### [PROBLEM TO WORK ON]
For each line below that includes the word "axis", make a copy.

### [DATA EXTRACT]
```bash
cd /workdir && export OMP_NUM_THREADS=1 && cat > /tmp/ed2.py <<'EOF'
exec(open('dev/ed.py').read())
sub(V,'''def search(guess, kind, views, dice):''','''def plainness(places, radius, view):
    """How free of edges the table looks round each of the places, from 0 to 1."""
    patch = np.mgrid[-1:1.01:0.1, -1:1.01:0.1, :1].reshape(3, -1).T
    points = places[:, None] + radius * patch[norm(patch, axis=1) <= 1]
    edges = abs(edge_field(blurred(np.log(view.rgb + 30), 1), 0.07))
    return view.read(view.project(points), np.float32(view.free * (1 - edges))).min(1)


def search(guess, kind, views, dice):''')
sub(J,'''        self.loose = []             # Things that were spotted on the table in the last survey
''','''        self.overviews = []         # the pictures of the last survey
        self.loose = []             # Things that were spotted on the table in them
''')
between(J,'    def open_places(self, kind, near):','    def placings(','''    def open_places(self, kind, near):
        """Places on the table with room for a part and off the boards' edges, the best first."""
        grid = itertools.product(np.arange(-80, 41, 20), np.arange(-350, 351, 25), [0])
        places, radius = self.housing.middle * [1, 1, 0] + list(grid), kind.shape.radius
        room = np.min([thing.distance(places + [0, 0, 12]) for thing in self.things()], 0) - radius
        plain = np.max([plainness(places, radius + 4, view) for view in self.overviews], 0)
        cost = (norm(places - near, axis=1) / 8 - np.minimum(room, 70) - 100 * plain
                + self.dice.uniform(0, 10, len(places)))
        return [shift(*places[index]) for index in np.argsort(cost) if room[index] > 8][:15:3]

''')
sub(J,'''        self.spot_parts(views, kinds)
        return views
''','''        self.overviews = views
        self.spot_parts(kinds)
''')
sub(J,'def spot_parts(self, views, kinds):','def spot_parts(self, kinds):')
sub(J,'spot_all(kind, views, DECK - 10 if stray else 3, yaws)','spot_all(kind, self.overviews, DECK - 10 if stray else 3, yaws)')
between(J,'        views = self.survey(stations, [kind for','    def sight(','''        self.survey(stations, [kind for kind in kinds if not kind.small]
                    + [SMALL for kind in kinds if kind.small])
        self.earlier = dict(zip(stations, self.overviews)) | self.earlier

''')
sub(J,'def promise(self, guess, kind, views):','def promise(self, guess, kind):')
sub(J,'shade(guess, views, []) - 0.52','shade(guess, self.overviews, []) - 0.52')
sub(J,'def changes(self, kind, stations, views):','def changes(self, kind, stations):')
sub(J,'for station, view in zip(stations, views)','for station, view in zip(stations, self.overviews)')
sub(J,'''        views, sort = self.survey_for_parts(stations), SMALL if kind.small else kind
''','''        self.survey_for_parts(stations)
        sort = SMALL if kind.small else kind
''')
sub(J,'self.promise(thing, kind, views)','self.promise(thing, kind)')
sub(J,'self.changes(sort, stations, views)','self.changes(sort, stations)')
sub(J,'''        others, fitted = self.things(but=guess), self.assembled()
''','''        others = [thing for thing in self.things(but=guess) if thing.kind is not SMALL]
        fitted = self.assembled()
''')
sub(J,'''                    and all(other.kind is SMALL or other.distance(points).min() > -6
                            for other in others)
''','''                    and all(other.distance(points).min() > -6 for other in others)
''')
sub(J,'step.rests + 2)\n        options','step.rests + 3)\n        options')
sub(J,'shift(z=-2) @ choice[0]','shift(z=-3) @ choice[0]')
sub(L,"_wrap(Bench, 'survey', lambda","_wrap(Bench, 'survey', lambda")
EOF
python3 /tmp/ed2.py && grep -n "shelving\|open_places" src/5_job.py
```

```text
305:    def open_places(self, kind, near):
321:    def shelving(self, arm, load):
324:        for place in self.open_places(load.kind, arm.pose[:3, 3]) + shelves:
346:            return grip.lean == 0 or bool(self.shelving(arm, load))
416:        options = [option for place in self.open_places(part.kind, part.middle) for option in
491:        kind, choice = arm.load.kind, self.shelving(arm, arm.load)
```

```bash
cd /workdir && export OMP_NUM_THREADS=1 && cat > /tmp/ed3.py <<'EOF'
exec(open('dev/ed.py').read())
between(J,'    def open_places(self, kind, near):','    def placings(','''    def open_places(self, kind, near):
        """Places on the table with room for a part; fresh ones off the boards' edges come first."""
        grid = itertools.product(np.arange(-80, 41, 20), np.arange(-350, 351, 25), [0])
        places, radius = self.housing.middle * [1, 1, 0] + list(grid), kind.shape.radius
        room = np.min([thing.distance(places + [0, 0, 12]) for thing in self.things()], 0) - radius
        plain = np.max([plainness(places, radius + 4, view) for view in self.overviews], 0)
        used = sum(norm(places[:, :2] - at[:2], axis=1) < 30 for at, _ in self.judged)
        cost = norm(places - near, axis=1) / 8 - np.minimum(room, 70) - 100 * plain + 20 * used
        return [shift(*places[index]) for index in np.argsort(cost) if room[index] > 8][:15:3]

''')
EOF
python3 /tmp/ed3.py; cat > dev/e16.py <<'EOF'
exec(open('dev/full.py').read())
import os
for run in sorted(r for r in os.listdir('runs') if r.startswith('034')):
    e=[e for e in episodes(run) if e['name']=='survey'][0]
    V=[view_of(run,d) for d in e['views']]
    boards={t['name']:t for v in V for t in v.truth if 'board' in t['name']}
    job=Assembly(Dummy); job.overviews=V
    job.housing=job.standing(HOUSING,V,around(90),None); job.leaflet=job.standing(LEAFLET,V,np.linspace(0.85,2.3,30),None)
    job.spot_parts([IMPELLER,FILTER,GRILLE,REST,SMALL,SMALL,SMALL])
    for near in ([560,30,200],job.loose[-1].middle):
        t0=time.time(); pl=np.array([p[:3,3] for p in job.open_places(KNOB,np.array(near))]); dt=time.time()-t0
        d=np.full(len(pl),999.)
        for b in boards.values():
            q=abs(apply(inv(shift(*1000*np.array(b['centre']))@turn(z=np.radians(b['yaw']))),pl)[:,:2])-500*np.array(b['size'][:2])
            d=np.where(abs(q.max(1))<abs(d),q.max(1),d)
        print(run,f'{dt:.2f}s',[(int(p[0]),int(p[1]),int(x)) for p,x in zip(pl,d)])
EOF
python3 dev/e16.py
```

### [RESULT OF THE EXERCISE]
    points = places[:, None] + radius * patch[norm(patch, axis=1) <= 1]
        cost = (norm(places - near, axis=1) / 8 - np.minimum(room, 70) - 100 * plain
        used = sum(norm(places[:, :2] - at[:2], axis=1) < 30 for at, _ in self.judged)
        cost = norm(places - near, axis=1) / 8 - np.minimum(room, 70) - 100 * plain + 20 * used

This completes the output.